Effect of Paricalcitol vs Calcitriol on Hemoglobin Levels in Chronic Kidney Disease Patients: A Randomized Trial

• Published in: PloS one Vol. 10; no. 3; p. e0118174
• Main Authors: Riccio, Eleonora, Sabbatini, Massimo, Bruzzese, Dario, Capuano, Ivana, Migliaccio, Silvia, Andreucci, Michele, Pisani, Antonio
• Format: Journal Article
• Language: English
• Published: United States Public Library of Science 17.03.2015; Public Library of Science (PLoS)
• Subjects: Anemia; Bone marrow; C-reactive protein; C-Reactive Protein - metabolism; Calcitriol; Calcitriol - pharmacology; Calcitriol - therapeutic use; Calcium; Calcium (blood); Calcium phosphates; Chronic kidney failure; Comparative analysis; Ergocalciferols - pharmacology; Ergocalciferols - therapeutic use; Female; Follow-Up Studies; Hemoglobin; Hemoglobins; Hemoglobins - metabolism; Humans; Hypertension; Inflammation; Iron; Kidney diseases; Kidneys; Male; Markers; Middle Aged; Nephrology; Nutrient deficiency; Parathyroid hormone; Parathyroid hormones; Patients; Peritoneal dialysis; Phosphates; Phosphorus; Plasma levels; Proteins; Proteinuria; Public health; Randomization; Renal Insufficiency, Chronic - drug therapy; Renal Insufficiency, Chronic - metabolism; Rodents; Studies; Treatment Outcome; Vitamin D; Vitamin deficiency; Italy
• ISSN: 1932-6203; 1932-6203
• DOI: 10.1371/journal.pone.0118174

Recent studies suggest that vitamin D deficiency represents an additional cofactor of renal anemia, with several mechanisms accounting for this relationship.
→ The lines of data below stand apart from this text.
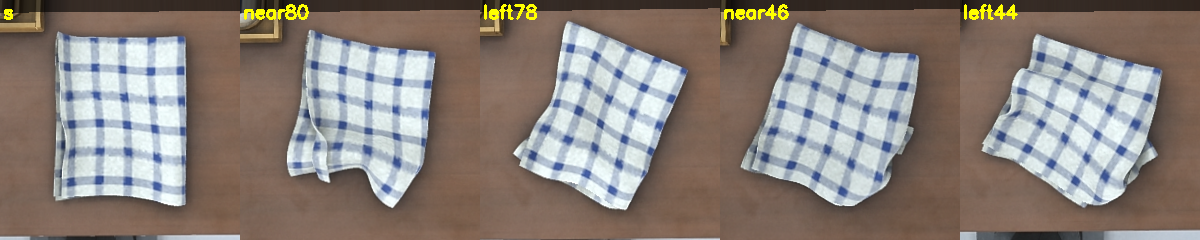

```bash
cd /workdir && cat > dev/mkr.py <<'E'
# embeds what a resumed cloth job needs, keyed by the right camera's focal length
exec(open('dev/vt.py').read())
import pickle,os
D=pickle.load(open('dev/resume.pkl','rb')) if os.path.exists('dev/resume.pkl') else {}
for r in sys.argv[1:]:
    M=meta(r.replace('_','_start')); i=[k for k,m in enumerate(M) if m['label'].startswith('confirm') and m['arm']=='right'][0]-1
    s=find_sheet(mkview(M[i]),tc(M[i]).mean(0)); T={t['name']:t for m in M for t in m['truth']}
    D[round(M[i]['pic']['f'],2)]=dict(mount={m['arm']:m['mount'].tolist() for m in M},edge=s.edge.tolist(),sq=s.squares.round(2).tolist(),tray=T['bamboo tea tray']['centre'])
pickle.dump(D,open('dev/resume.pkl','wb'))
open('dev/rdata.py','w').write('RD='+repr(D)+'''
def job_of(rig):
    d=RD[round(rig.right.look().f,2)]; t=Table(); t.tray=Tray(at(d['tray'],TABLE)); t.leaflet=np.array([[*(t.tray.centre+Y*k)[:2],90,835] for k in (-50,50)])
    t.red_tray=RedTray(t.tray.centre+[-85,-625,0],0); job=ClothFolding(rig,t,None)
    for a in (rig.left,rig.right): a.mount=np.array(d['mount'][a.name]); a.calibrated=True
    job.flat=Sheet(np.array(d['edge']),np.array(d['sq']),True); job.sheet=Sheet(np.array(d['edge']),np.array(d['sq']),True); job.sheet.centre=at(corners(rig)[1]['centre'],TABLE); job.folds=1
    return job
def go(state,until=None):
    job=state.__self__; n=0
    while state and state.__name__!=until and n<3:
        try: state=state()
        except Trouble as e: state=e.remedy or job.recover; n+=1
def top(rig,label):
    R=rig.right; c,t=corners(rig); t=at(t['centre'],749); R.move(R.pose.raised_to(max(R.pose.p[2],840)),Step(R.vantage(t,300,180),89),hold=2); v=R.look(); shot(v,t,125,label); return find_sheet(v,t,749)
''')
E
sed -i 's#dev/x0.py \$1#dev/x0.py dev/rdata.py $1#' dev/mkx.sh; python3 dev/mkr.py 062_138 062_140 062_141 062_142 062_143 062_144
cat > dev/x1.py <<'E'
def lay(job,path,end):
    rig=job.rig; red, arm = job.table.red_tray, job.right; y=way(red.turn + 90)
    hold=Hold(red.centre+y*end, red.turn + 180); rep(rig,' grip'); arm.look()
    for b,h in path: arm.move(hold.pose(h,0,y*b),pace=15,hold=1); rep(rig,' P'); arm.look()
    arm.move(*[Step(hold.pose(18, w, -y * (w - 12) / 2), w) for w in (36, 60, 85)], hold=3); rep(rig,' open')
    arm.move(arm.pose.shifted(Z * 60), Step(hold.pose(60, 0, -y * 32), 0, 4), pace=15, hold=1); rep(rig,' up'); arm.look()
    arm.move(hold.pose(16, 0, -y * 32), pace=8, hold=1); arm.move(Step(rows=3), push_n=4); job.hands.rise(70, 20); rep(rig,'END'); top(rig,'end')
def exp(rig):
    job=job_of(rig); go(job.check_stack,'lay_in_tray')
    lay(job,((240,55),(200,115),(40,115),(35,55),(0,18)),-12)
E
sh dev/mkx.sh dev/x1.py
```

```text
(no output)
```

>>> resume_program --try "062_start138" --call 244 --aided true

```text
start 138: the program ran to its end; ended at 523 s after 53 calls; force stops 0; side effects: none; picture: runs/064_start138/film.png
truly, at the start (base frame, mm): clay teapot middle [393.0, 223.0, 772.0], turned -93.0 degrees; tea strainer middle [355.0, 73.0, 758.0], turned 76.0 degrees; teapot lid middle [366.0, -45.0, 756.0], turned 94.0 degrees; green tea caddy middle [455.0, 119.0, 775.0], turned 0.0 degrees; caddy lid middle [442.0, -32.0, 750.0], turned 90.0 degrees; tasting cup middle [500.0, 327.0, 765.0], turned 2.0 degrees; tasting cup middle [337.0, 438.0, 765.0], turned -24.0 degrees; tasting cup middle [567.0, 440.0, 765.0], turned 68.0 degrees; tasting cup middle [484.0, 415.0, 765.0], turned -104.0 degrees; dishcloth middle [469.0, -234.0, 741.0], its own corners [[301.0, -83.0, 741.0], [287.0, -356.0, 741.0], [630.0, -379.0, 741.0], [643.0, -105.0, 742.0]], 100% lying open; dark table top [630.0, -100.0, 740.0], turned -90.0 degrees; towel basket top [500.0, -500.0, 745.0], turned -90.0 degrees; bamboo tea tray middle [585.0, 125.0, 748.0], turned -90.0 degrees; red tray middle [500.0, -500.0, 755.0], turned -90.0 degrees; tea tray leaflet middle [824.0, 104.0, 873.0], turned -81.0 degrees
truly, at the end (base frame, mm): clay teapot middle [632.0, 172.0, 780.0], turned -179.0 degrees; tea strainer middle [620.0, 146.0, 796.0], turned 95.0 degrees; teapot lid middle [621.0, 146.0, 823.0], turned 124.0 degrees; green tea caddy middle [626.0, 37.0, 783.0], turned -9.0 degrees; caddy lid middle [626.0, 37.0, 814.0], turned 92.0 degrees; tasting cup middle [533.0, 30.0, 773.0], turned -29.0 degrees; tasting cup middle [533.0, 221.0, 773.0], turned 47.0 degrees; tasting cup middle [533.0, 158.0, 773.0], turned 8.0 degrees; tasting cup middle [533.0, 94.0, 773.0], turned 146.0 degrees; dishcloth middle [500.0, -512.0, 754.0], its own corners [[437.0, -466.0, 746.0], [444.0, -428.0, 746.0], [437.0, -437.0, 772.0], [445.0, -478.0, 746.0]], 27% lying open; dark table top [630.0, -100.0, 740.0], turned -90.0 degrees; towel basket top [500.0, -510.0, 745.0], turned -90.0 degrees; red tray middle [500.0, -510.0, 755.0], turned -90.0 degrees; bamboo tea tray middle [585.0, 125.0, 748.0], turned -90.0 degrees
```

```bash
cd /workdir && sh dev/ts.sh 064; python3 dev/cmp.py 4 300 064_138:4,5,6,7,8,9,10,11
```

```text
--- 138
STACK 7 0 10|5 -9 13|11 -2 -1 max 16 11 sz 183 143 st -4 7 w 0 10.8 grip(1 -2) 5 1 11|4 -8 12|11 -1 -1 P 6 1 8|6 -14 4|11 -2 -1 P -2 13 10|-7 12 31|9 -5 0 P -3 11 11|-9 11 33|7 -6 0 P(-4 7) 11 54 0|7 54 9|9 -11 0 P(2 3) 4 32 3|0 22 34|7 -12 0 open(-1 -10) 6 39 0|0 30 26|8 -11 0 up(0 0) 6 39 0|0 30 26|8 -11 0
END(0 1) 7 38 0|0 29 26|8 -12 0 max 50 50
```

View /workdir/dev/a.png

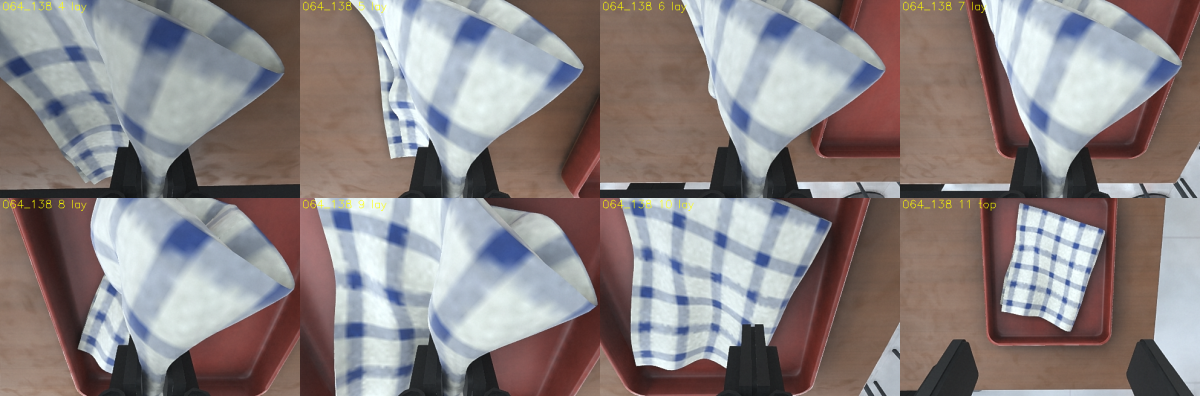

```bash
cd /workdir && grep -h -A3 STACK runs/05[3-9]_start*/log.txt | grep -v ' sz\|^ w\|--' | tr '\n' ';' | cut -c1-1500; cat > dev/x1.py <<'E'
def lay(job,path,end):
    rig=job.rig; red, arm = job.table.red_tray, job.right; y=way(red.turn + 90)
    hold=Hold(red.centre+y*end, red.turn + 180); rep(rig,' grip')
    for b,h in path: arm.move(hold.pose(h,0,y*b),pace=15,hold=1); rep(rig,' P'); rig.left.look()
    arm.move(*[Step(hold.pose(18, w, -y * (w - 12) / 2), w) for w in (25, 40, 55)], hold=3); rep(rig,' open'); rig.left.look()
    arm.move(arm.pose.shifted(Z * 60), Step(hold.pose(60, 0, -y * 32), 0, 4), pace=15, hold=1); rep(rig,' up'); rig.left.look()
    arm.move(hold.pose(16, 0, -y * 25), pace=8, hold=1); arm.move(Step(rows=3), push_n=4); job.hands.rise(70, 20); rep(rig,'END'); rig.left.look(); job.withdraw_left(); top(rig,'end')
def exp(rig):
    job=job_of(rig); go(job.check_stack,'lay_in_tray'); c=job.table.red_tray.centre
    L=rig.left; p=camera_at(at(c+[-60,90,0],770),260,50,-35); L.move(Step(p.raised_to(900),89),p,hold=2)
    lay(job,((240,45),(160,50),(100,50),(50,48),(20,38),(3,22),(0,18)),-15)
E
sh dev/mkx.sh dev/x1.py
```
In line with it, the administration of vitamin D or its analogues has been associated with an improvement of anemia. There are no data, however, about a direct effect of paricalcitol on hemoglobin (Hb) levels. Therefore, we conducted a study to determine whether paricalcitol, compared to calcitriol, improves anemia in patients with chronic kidney disease (CKD). In this randomized trial 60 CKD patients stage 3b-5 and anemia (Hb levels: 10-12.5 g/dL) were assigned (1:1) to receive low doses of calcitriol (Group Calcitriol) or paricalcitol (Group Paricalcitol) for 6 months. All the patients had normal values of plasma calcium, phosphorus and PTH, a stable iron balance, and normal values of C-Reactive Protein. The primary endpoint was to evaluate the effects of the two treatments on Hb levels; the modifications in 24hr-proteinuria (UProt) were also evaluated. A significant Group x Time interaction effect was observed in the longitudinal analysis of Hb levels (F(1,172)=31.4, p<0.001). Subjects in Paricalcitol experienced a significant monthly increase of Hb levels equal to +0.16 g/dL [95% C.I. 0.10 to +0.22, p<0.001) while in Group Calcitriol, Hb decrease throughout the follow-up with an average monthly rate of -0.10 g/dL (95% C.I.: -0.17 to -0.04, p<0.001). In Group Paricalcitol, UProt was significantly reduced after 6 months [0.35 (0.1-1.2) vs 0.59 (0.2-1.6), p<0.01], whereas no significant difference emerged in Group Calcitriol. Plasma levels of calcium, phosphate, PTH and of inflammation markers remained in the normal range in both groups throughout the study. Short-term exposure to paricalcitol results in an independent increase in Hb levels, which occurred with no modification of iron balance, inflammatory markers, and PTH plasma concentrations, and was associated with a decrease in UProt. ClinicalTrials.gov NCT01768351.